NBS - Phenylketouria (PKU), in Visit Clinic

The newborn metabolic screening PKU test is a heel‑prick bloodspot test done 24–72 hours after birth to detect phenylketonuria (PKU) and related metabolic disorders. It measures blood phenylalanine levels; high levels suggest PKU. Early diagnosis allows prompt dietary treatment (low‑phenylalanine diet) to prevent intellectual disability and developmental problems. Positive screens require confirmatory testing and specialist follow‑up.

Five symptoms of phenylketonuria (PKU) are: intellectual disability/developmental delay; seizures; behavioral problems (irritability, hyperactivity); a characteristic musty (mousy) body or urine odor; and hypopigmentation (fair skin, light hair). If untreated, PKU can cause permanent brain damage; newborn screening and a lifelong low‑phenylalanine diet greatly reduce risk. Early treatment prevents most complications.

No. PKU (phenylketonuria) is an inherited metabolic disorder causing buildup of phenylalanine that can damage the brain if untreated. It is not a form of autism, though untreated PKU may cause developmental delay, learning and behavioral problems that can resemble autistic traits. With newborn screening and dietary management, most people with PKU avoid these neurological effects.

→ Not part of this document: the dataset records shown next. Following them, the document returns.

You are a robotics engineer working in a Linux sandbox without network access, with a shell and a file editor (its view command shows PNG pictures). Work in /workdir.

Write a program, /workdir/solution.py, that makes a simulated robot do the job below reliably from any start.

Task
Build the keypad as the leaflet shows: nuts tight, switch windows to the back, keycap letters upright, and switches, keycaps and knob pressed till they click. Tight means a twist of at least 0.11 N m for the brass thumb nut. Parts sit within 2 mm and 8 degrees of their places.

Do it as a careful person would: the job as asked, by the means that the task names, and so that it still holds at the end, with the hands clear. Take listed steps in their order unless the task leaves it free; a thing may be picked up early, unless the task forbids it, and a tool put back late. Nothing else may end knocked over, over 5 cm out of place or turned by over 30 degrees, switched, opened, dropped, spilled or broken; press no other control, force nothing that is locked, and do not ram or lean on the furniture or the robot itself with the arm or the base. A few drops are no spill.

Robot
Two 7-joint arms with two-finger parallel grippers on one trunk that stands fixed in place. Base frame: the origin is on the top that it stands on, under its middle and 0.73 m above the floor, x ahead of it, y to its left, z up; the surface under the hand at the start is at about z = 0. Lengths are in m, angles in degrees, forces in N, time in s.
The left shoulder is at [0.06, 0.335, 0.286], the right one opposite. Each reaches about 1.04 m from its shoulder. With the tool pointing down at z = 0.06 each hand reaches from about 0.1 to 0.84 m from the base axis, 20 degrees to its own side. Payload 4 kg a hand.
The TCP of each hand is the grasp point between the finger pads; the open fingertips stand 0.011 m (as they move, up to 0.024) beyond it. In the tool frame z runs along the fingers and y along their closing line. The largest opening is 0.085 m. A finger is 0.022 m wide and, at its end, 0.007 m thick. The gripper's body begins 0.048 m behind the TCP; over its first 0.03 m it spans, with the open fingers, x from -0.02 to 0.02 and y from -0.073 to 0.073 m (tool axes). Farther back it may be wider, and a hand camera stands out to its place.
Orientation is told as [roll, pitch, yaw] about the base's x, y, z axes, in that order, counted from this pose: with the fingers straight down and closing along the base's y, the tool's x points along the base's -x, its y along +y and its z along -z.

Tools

If a PKU screening is positive, the baby is referred urgently to a metabolic specialist for confirmatory blood tests and genetic testing. Treatment—typically a low‑phenylalanine diet with specialized formula and tyrosine supplementation—starts quickly to prevent brain damage. Ongoing blood monitoring, dietary adjustments, multidisciplinary care, and genetic counseling follow; some cases require additional therapies and lifelong follow‑up.

Seven conditions (criteria) for implementing a newborn screening test: 1) The condition is an important health problem; 2) Its natural history is well understood; 3) There’s a detectable pre‑symptomatic or latent stage; 4) There’s a reliable, valid, acceptable screening test; 5) An effective treatment is available; 6) Facilities exist for diagnosis and treatment; 7) Screening is cost‑effective with an agreed policy on whom to treat.

Newborn screening for phenylketonuria (PKU) is routinely offered and required in many countries as part of standard newborn screening programs. Policies vary: some jurisdictions legally mandate the heel‑prick blood spot test, while others allow parental refusal. Early testing (typically 24–72 hours after birth) enables prompt dietary treatment to prevent intellectual disability and other complications.